What changed in 2026 is the shape of the tape. KOSPI ran from the low 4,000s in late 2025 to above 5,900 by late February, with semiconductor names doing most of the work. A persistent, mostly one-way move is exactly the regime in which a 3x daily fund stops decaying and starts compounding upward. KORU posted a three-month return of 297.73% by late February and a trailing twelve-month return of 1,165% by mid-April, both of which require Korean equities to keep printing higher highs with manageable pullbacks. They did.
The other ingredient is flow. Korea does not offer triple-leveraged ETFs domestically, so the so-called Seohak Ants, Korea’s retail army, route their leverage trades through U.S.-listed products. Korean retail investors poured about $100 million into KORU around the Iran crisis, and Korean financial regulators have introduced mandatory online education programs warning about leveraged ETF risks. International outlets started using the word “addiction” in headlines. EWY itself attracted more than $1.6 billion in new capital over a roughly three-month window. When that much demand meets a thin-float derivative product in an uptrend, the compounding goes parabolic.
The Mechanism Cuts Both Ways
On March 5, when Middle East headlines spooked global risk assets, KORU dropped 35.8% in a single day. That is the same mechanism that produced the 30% up-day today, run in reverse. Short interest tells the rest of the story. Short interest surged 123.4% in February to 150,347 shares, or 11.3% of the float, with a days-to-cover ratio of 0.3. Translation: institutions are leaning against this rally, but the short book turns over in hours, not weeks. There is no patient bear here. There is a daily fight between Korean retail momentum and U.S. hedge fund mean reversion, and right now retail is winning by a wide margin.

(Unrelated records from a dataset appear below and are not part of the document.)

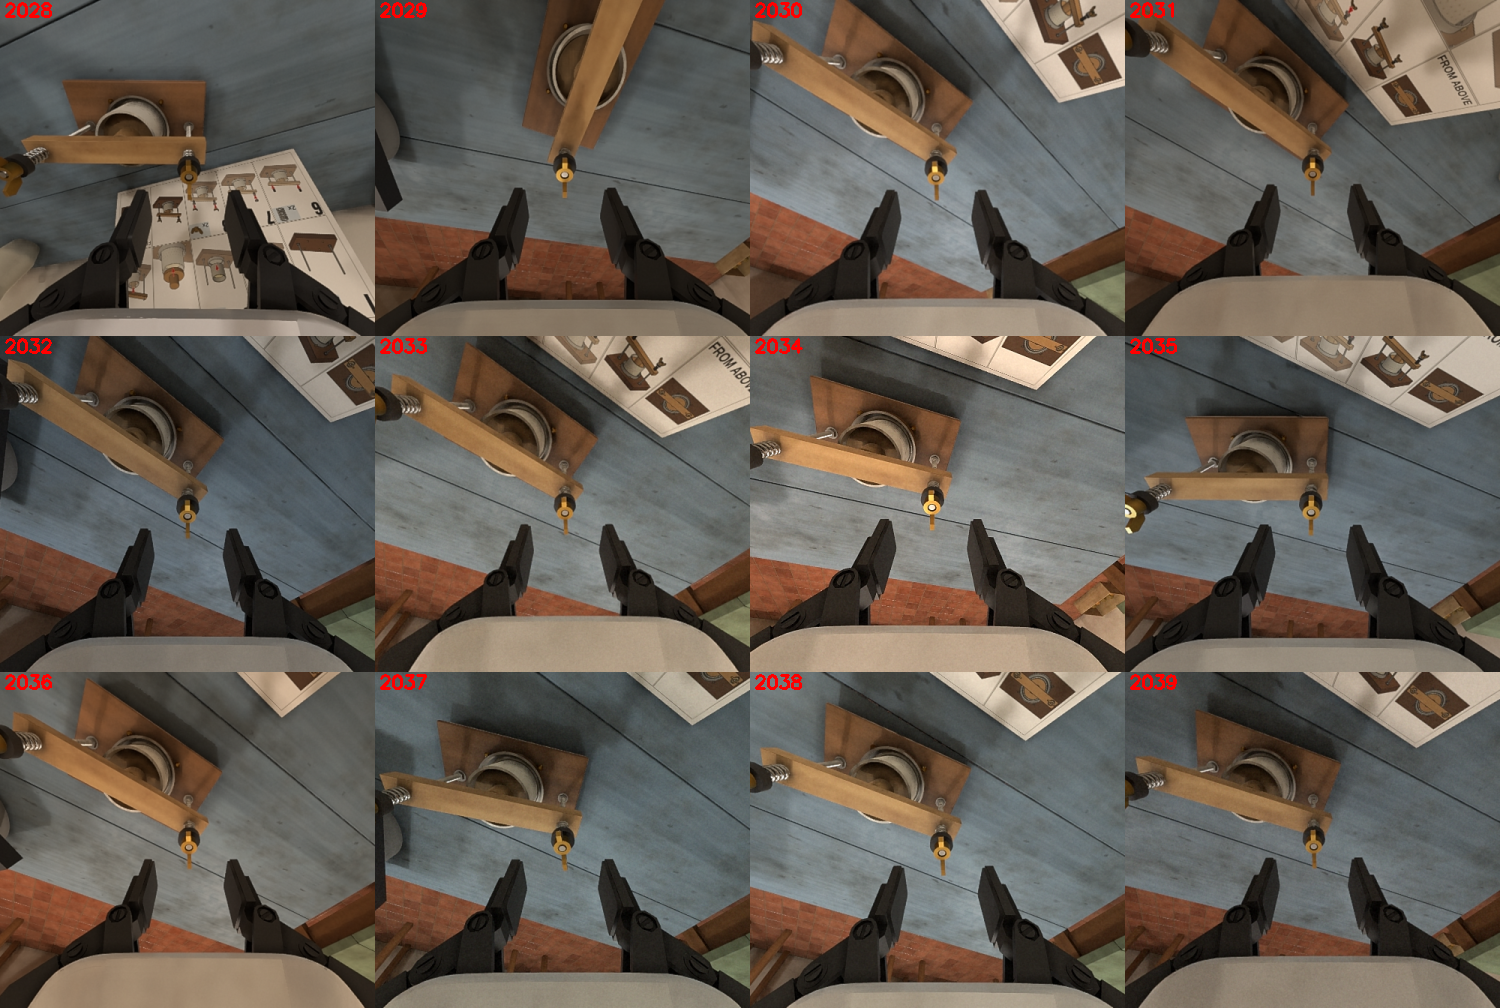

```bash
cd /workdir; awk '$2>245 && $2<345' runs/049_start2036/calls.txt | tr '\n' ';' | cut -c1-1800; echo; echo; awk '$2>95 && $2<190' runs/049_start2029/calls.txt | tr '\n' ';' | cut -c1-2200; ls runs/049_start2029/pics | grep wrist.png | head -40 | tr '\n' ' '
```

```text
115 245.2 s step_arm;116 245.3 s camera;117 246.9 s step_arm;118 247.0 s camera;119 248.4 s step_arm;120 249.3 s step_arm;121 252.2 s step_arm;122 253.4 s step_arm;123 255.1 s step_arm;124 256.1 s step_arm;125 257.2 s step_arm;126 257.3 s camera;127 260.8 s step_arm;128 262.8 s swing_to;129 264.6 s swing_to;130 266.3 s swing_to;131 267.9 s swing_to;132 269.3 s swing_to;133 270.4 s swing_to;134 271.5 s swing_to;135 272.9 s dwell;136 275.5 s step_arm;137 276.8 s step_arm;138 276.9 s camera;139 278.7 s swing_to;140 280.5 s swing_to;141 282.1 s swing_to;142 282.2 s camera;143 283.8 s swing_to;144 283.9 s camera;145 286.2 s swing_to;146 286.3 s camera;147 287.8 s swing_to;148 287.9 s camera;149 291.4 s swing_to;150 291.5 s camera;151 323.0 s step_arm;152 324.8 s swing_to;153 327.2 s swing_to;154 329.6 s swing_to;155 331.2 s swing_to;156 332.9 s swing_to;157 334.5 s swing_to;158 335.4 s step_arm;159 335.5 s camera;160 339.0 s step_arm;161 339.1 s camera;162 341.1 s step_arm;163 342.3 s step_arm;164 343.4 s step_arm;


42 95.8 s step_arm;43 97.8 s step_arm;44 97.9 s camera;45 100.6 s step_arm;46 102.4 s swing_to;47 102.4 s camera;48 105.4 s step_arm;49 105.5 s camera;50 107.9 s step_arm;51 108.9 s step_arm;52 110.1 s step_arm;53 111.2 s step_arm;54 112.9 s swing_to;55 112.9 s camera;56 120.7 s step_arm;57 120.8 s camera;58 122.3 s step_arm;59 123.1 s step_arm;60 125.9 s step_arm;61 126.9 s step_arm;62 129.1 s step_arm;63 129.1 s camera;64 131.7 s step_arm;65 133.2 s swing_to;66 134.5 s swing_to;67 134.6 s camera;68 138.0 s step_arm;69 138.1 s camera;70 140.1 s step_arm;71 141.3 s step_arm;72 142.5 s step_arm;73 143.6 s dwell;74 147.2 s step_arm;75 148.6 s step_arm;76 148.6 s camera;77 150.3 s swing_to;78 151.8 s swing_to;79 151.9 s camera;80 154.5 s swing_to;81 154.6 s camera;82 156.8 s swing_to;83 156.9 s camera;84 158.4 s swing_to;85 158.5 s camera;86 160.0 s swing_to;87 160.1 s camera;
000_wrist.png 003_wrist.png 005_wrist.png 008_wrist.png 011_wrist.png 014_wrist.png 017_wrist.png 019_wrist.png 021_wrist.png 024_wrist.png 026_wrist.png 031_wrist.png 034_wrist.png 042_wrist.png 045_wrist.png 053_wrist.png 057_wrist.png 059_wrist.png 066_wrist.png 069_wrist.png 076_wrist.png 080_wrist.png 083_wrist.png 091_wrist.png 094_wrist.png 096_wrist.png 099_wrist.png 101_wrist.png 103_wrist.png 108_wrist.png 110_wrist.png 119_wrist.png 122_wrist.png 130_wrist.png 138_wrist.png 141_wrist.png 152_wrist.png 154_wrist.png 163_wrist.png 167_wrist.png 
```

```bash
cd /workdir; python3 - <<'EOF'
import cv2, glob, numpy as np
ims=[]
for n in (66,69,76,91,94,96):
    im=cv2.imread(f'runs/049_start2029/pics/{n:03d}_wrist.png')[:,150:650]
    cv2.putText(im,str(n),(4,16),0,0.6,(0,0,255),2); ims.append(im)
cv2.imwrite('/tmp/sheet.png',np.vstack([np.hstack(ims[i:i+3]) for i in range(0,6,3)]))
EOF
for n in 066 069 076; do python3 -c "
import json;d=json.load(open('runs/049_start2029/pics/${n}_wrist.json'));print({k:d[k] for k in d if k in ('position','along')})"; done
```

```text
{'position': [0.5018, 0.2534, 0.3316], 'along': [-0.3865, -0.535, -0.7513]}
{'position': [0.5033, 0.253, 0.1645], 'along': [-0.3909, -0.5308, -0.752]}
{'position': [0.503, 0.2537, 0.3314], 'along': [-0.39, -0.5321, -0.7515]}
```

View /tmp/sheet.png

Reddit chatter is, surprisingly, sparse. A single qualified wallstreetbets mention this month registered a bullish sentiment score of 62 on just 16 upvotes. The mania lives on Naver and KakaoTalk.
What to Watch From Here
The honest read is that the conditions that produced this run are intact at much higher prices, which changes the expected outcome even if the direction holds. Three things to keep an eye on, in order of usefulness.
First, the slope of the underlying. KORU’s compounding magic only works when EWY trends. The moment Korean equities go sideways with 2% to 3% daily ranges, the daily reset starts grinding value out of the fund whether the headline tape looks scary or not. EWY’s one-week move of 15.3% is the canary. Slope matters more than direction.
Second, HBM pricing and Samsung and SK Hynix guidance. If memory ASPs roll over or the AI capex cycle hiccups, the fundamental story under the leverage evaporates and the unwind is mechanical, not narrative. Quarterly capex commentary from the U.S. hyperscalers is the cleanest leading indicator most readers can actually access.
Third, Korean regulatory tone. The Financial Supervisory Service has already moved to require investor education for leveraged products. If that escalates to outright limits on cross-border leveraged ETF buying, the marginal Korean retail bid disappears overnight and the short book finally has a thesis that pays.
What you should remember is the gap between the 459% YTD and the 165% five-year. KORU did exactly what it was built to do in exactly the regime that rewards what it was built to do. The fund is a tool for expressing a daily directional view on Korean equities at three times the intensity. It is not a savings vehicle, it is not a Korea proxy, and the people who turned small principal into life-changing principal here did so on the right side of a tape that has historically been the wrong place to be leveraged. Watch the slope, watch HBM, watch the regulators. The mechanism is the same on the way down.